Raytheon Technologies on Thursday, May 7, stated the rationale for its creation remained intact even as the coronavirus-driven crisis that has engulfed the global airline industry drove cost-cutting efforts and threatened future sales, reported Wall Street Journal.
The maker of Pratt & Whitney aircraft engines and Patriot missile-defense systems reported a first-quarter loss in its debut results following its creation last month, with buoyant military sales countering the performance of some commercial-aerospace businesses.
The combination of United Technologies and Raytheon had been driven by plans to use cash from the once-booming commercial-aerospace business to underpin more competitive offerings for defense customers.
“Looking ahead, the merits and strategic rationale of the merger are clear,” said Chief Executive Greg Hayes in a statement, flagging US$8.5 billion in liquidity and continuing efforts to cut costs.
Rivals, including General Electric and France’s Safran, have cut production of aircraft engines and parts and are shedding thousands of jobs in response to the crisis that has hit the global airline industry.
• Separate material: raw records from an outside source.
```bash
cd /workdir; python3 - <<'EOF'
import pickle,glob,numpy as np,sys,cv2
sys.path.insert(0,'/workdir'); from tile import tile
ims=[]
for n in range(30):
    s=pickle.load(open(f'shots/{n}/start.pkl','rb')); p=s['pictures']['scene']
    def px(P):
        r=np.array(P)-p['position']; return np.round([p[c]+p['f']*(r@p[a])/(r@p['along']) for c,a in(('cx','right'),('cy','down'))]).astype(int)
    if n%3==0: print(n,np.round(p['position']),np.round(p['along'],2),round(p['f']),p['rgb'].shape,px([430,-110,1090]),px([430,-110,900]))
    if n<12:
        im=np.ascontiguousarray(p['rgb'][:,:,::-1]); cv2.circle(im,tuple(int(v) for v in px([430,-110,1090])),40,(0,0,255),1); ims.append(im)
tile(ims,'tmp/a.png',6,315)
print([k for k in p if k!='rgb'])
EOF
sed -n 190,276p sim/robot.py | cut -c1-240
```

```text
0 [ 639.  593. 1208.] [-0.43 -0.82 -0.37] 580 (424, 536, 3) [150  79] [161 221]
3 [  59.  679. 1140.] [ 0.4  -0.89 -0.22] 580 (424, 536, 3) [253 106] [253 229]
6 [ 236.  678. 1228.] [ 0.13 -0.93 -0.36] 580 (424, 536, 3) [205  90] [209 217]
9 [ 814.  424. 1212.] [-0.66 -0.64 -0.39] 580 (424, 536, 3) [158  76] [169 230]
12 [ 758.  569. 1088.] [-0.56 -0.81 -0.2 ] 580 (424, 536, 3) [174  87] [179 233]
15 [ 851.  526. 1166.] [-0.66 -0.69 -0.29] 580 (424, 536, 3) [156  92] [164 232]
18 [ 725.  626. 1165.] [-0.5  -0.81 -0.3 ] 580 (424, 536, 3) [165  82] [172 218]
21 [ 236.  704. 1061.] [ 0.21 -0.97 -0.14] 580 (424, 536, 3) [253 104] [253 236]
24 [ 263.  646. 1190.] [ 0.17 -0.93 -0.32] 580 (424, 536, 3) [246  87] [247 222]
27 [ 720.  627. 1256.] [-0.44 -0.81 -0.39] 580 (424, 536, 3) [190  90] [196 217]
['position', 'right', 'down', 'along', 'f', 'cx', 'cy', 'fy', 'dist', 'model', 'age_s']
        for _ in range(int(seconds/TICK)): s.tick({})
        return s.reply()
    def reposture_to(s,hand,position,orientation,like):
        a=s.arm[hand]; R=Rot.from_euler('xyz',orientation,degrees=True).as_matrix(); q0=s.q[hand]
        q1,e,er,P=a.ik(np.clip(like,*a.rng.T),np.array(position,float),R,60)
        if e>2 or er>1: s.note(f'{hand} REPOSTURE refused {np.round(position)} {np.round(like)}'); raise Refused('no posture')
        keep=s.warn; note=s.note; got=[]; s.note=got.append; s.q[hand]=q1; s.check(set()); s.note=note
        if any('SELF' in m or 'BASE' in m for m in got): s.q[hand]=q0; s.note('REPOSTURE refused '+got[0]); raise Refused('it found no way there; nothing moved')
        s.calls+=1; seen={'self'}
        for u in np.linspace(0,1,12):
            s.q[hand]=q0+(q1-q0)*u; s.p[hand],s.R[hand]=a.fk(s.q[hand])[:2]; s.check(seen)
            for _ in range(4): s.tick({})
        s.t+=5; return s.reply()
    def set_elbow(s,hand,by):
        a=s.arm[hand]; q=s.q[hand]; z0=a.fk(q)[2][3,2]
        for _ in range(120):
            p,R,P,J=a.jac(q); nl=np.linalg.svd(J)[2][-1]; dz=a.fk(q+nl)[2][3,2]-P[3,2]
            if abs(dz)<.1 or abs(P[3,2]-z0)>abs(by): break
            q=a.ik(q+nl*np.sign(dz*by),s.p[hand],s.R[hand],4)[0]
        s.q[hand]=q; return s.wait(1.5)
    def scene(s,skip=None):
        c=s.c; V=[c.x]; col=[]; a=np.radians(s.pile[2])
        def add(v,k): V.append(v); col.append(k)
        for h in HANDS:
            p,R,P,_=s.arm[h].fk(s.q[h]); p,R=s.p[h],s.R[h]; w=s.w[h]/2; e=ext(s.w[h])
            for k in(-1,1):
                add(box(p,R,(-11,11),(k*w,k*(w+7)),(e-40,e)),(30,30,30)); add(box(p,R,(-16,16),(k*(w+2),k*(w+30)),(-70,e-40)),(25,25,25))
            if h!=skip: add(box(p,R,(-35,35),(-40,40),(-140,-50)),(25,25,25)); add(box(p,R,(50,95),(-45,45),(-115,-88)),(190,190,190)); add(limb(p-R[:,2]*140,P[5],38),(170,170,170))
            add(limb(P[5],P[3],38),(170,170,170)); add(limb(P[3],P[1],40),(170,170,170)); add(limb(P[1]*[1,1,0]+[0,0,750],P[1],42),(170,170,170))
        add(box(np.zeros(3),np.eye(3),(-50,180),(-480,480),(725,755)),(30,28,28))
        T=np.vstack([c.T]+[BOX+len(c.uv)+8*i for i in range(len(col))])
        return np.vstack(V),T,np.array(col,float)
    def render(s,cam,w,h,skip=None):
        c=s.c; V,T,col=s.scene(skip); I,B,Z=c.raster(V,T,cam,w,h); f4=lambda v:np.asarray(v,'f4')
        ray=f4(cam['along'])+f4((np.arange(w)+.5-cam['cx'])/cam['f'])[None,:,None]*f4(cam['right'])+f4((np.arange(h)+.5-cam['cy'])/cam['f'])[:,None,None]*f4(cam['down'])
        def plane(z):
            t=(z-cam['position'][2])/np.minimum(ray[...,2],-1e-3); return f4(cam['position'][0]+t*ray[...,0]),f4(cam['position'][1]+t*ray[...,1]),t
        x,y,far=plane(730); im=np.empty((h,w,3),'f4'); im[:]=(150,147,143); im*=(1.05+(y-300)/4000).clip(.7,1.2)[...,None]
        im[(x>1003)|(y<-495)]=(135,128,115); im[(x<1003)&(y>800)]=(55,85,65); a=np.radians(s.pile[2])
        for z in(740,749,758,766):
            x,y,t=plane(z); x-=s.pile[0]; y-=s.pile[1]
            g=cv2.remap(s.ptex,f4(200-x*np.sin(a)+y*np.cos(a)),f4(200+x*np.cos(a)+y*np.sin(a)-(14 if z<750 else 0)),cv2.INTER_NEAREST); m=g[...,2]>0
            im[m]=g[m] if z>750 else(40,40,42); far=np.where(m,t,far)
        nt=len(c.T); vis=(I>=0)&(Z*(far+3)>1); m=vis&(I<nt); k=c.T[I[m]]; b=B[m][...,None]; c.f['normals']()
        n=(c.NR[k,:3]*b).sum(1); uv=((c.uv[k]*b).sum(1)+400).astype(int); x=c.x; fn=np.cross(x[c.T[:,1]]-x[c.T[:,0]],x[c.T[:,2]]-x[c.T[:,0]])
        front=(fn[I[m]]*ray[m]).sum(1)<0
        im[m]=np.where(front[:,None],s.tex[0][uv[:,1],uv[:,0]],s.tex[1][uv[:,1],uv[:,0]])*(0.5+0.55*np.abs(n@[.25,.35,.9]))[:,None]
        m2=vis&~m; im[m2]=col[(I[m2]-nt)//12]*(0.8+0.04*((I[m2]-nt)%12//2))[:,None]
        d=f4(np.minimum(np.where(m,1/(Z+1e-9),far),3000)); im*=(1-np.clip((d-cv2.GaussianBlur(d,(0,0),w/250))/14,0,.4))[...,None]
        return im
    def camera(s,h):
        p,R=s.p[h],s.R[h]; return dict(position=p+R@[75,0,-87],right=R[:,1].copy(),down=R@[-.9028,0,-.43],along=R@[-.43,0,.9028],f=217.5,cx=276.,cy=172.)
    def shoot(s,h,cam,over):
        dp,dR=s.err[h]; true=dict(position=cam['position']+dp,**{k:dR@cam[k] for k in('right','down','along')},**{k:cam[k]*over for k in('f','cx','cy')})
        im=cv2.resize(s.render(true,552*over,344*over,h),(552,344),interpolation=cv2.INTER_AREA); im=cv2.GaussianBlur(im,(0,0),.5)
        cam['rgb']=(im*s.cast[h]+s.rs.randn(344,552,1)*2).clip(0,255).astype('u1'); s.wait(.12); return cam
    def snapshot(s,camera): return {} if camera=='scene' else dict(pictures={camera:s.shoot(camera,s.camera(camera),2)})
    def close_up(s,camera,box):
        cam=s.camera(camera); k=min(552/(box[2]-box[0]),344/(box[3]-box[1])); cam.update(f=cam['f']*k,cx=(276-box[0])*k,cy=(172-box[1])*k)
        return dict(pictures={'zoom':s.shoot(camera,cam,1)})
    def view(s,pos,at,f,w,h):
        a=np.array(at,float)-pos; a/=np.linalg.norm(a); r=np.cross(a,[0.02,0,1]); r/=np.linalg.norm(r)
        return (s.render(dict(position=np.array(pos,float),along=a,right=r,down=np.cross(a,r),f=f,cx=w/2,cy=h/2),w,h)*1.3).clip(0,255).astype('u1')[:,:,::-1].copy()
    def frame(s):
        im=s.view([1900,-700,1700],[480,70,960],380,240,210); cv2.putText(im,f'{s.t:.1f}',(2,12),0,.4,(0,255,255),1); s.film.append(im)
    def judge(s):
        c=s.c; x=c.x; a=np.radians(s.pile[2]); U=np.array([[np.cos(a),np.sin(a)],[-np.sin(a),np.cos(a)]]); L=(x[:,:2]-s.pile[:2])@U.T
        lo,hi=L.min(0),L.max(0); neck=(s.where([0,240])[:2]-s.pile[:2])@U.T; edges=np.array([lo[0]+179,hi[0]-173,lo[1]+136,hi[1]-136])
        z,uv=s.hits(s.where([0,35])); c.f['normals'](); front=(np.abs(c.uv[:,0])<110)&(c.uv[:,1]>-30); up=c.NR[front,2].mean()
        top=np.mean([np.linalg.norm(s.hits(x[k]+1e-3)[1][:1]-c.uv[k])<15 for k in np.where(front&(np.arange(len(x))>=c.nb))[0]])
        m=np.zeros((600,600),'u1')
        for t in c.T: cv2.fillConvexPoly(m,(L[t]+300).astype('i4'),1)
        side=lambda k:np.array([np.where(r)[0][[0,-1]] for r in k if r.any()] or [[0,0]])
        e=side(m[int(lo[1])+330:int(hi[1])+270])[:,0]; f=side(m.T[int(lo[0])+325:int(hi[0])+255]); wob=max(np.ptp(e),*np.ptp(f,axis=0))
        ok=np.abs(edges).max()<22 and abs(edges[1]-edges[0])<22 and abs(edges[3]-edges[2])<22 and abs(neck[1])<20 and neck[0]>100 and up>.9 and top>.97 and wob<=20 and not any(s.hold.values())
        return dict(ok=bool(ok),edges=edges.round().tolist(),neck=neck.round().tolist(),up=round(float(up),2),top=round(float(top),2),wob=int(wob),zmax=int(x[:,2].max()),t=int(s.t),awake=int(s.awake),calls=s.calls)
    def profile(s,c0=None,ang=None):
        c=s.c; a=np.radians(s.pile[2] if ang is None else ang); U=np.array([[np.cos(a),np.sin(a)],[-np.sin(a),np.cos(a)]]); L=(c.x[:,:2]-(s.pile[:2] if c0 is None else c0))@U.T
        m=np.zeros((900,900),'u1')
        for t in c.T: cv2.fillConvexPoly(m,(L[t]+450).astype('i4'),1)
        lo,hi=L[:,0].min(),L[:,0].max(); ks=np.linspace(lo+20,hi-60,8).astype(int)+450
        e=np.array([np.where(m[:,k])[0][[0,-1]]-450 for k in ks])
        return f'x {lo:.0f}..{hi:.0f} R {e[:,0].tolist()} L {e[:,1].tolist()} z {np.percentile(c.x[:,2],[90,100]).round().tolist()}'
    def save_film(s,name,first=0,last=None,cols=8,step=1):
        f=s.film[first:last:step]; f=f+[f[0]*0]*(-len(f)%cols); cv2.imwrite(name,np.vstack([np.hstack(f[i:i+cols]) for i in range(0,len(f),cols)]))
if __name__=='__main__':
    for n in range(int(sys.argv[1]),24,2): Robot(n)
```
Airbus and Boeing have both cut aircraft production as airlines were left unwilling or unable to take delivery of new jets, parking thousands of planes as virus-driven travel restrictions and recession-like economic conditions withered passenger demand. The International Air Transport Association, a trade group, expects global passenger traffic to halve this year.
Raytheon Technologies employed around 195,000 staff before recent disposals, and didn’t detail the workforce impact of its cost-cutting efforts.